Faraday to Benjamin Smith   26 March 18291

Royal Institution | March 26. 1829.

Dear Sir

At your Brothers2 request I write to you in haste hearing that you will soon leave England for your trip to America. I have asked Mr. Brande whether he could suggest any thing which your kindness & willingness could do for the Institution and he agrees with me that it is only in the way of Minerals that we can recommend things to your attention[.] The American Philosophical reports are so uncertain that we do not know how to trust them but it is said that very fine minerals large & beautiful are abundant[.] Now with us these are desirable. Strontian specimens from Lake Erie are amongst the number[.]

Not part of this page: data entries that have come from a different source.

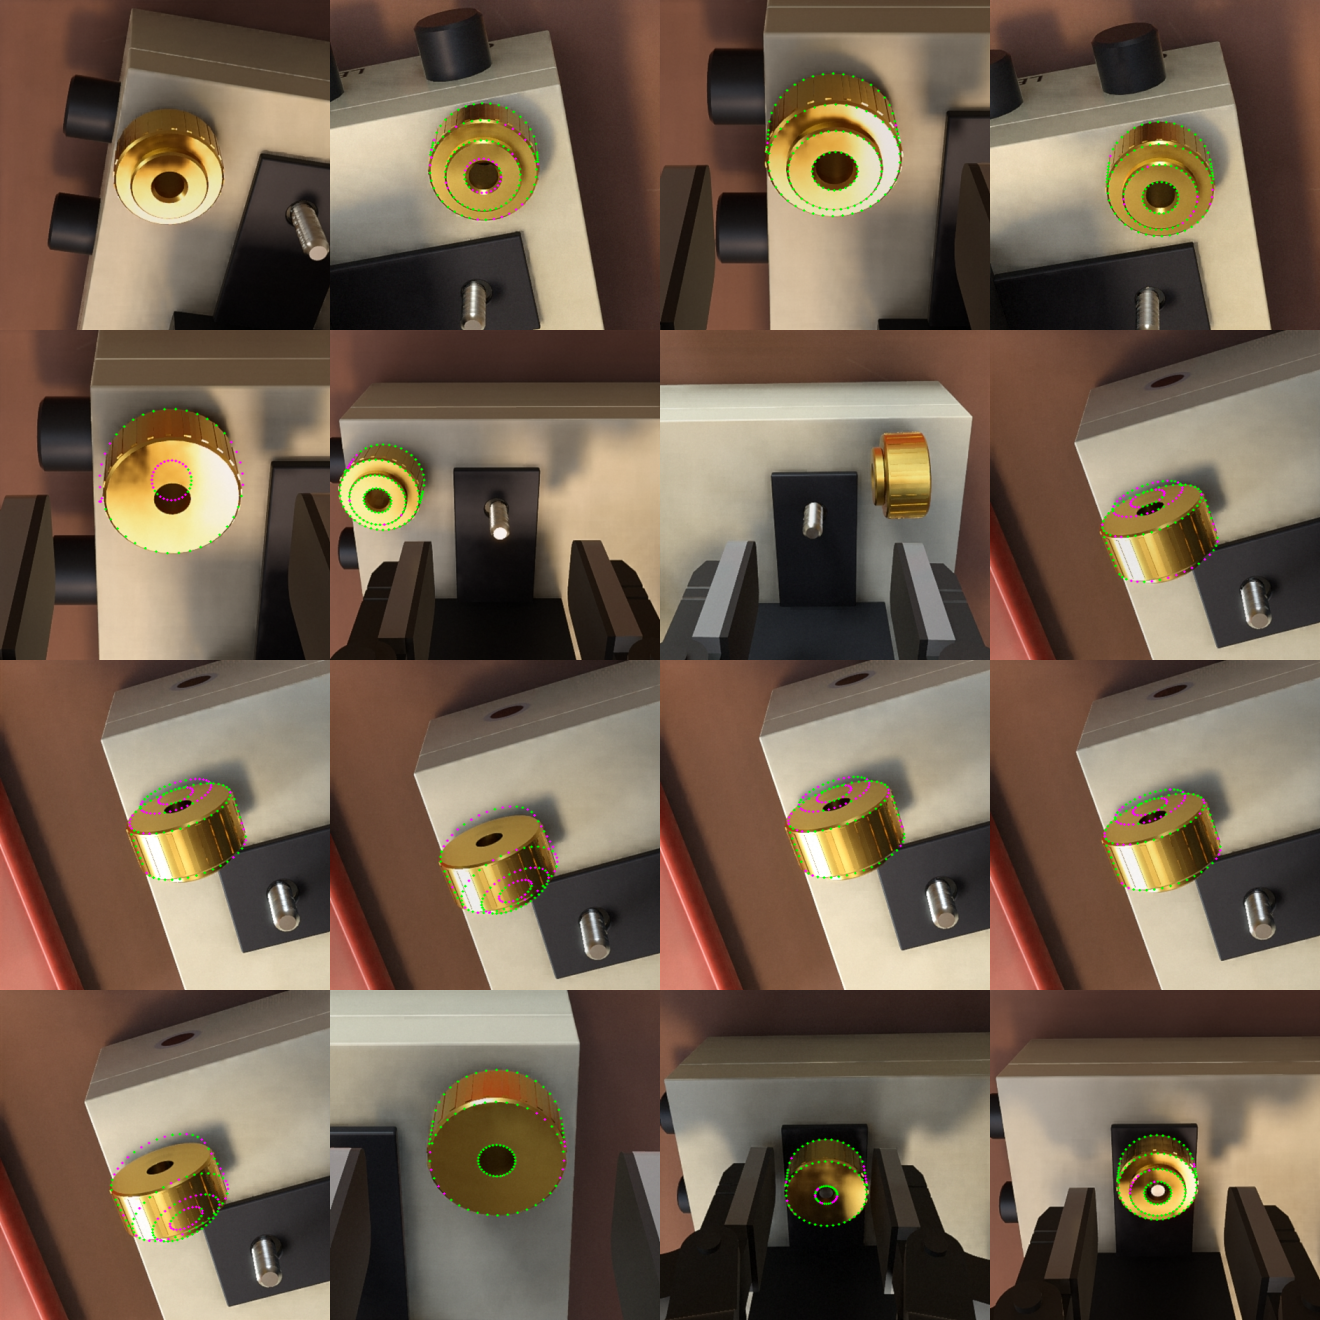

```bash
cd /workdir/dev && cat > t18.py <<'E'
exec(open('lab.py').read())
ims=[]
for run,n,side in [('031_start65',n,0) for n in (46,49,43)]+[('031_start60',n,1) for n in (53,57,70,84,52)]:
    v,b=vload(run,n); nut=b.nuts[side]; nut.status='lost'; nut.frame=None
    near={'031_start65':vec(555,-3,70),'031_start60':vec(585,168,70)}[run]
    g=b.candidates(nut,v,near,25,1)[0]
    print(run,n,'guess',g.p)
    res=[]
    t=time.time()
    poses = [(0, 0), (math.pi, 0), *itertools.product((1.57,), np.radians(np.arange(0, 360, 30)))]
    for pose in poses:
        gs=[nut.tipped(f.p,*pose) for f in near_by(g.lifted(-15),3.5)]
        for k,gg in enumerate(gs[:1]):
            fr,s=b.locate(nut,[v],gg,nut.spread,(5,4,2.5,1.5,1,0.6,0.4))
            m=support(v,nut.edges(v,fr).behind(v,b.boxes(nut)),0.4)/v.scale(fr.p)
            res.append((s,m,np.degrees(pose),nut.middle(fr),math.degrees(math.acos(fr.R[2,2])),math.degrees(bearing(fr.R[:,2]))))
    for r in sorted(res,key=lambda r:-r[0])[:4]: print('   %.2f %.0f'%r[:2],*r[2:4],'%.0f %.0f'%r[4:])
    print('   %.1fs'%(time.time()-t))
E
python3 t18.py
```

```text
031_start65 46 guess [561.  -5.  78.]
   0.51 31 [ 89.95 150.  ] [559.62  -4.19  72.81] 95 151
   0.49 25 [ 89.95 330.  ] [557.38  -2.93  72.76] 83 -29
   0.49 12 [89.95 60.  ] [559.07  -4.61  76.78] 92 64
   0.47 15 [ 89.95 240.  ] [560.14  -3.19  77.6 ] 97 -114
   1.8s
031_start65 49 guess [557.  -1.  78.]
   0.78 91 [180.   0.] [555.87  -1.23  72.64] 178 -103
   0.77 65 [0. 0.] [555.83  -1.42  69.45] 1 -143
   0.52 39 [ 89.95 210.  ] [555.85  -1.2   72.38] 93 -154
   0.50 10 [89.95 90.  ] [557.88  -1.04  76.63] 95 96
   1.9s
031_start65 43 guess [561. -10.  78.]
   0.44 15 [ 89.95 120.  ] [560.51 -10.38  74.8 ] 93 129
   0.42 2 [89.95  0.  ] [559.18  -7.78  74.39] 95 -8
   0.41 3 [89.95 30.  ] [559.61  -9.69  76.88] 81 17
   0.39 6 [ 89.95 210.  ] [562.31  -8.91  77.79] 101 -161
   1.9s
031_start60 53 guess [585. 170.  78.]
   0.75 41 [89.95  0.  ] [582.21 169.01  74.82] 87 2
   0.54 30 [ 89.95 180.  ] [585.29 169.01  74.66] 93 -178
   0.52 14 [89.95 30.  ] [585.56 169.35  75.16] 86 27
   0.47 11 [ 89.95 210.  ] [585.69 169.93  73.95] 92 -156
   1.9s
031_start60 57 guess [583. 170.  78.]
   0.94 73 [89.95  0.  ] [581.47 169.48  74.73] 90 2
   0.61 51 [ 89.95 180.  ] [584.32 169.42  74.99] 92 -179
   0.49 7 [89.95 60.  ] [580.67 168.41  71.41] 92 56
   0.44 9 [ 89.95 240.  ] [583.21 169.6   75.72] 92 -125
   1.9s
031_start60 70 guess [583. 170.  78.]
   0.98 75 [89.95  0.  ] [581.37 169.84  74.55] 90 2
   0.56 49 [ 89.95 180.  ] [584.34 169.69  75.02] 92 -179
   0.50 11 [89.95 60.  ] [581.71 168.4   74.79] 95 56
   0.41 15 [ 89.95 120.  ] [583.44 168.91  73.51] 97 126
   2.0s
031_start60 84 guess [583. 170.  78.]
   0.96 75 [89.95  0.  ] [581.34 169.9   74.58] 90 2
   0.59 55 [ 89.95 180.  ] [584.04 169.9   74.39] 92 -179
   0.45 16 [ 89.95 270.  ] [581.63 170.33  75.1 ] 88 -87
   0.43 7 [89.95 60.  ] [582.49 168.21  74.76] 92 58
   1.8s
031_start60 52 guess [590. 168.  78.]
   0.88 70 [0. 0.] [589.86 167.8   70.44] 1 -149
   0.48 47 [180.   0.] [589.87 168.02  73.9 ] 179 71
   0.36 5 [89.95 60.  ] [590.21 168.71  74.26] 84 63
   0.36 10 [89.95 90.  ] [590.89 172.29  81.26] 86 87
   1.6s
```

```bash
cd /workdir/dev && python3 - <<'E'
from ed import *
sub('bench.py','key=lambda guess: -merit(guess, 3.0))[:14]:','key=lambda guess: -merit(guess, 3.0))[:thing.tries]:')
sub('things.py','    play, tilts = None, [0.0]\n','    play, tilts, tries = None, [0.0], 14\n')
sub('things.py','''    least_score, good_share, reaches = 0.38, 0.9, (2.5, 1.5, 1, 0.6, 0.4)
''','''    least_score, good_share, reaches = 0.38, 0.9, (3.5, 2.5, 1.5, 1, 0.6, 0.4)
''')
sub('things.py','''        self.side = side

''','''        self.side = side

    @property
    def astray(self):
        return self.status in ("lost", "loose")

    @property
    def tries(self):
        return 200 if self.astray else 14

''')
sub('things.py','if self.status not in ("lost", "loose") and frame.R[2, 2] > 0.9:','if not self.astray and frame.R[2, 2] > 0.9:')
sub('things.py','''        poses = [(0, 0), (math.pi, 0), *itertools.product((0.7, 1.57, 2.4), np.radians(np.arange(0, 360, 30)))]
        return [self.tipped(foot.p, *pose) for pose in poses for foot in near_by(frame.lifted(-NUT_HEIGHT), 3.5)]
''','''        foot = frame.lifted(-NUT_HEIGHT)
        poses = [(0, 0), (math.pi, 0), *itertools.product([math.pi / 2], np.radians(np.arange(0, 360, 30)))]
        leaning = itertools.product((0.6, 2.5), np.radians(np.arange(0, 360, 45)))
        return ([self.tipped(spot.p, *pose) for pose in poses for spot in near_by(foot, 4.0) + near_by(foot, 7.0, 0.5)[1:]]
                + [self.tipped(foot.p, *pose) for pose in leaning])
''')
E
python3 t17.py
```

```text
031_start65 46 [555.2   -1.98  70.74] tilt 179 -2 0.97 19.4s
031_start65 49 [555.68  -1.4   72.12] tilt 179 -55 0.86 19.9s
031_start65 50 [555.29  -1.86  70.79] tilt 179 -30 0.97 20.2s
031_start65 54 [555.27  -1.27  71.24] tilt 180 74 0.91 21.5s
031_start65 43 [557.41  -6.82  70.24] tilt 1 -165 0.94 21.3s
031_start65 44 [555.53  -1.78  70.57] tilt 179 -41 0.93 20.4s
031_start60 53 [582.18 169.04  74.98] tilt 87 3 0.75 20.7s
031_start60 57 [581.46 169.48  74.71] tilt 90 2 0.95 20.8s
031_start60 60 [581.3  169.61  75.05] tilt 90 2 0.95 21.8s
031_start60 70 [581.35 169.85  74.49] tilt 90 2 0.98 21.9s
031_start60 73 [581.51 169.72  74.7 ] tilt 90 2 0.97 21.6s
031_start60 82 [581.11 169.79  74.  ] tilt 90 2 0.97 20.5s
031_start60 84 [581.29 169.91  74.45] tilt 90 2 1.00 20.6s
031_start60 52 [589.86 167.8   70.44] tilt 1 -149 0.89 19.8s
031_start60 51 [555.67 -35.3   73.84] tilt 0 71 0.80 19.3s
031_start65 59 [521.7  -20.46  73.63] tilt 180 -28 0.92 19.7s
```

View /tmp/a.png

Your Brother told me of your plan of flying kites and wished me to write you my opinion as to danger from the Electric fluid[.] I should think you had very little reason to fear from that agent but I certainly should advise you that you have a metallic communication as a chain or rod descending from the string at the distance of a few yards from the ship (if convenient) and touching the water even entering it for a few feet if that can be allowed and also that a wire run up the string from this chain perhaps 30 or 40 feet. If the conductor cannot be dropped from the string into the water then it ought to be continued by good metallic communication from the string over the ship & down the side until it touch & enter the water but I should prefer the first method[.] Much must be left to your own observation & judgement but attend to this one point never have broken or interrupted conductor let the different metallic parts touch each other[.]

If you plan succeeds I hope you will send us an account of it home as a subject for one of our Friday Evenings describing the arrangements both successful & unsuccessful which you had occasion to make in the passage.

I am Sir | Your Very Obedient Servant | M. Faraday

Benj Smith Esq | &c &c


Address: Benj Smith Esq | Mountfield | near Robertsbridge | Sussex

Benjamin Smith (1783-1860, DNB under William Smith). Politician.
Probably William Adams Smith (1789-1870, Goldie and Bishop (1983), 34). He was active in many philanthropic causes. Private communication from Ann Moore. See letter 511.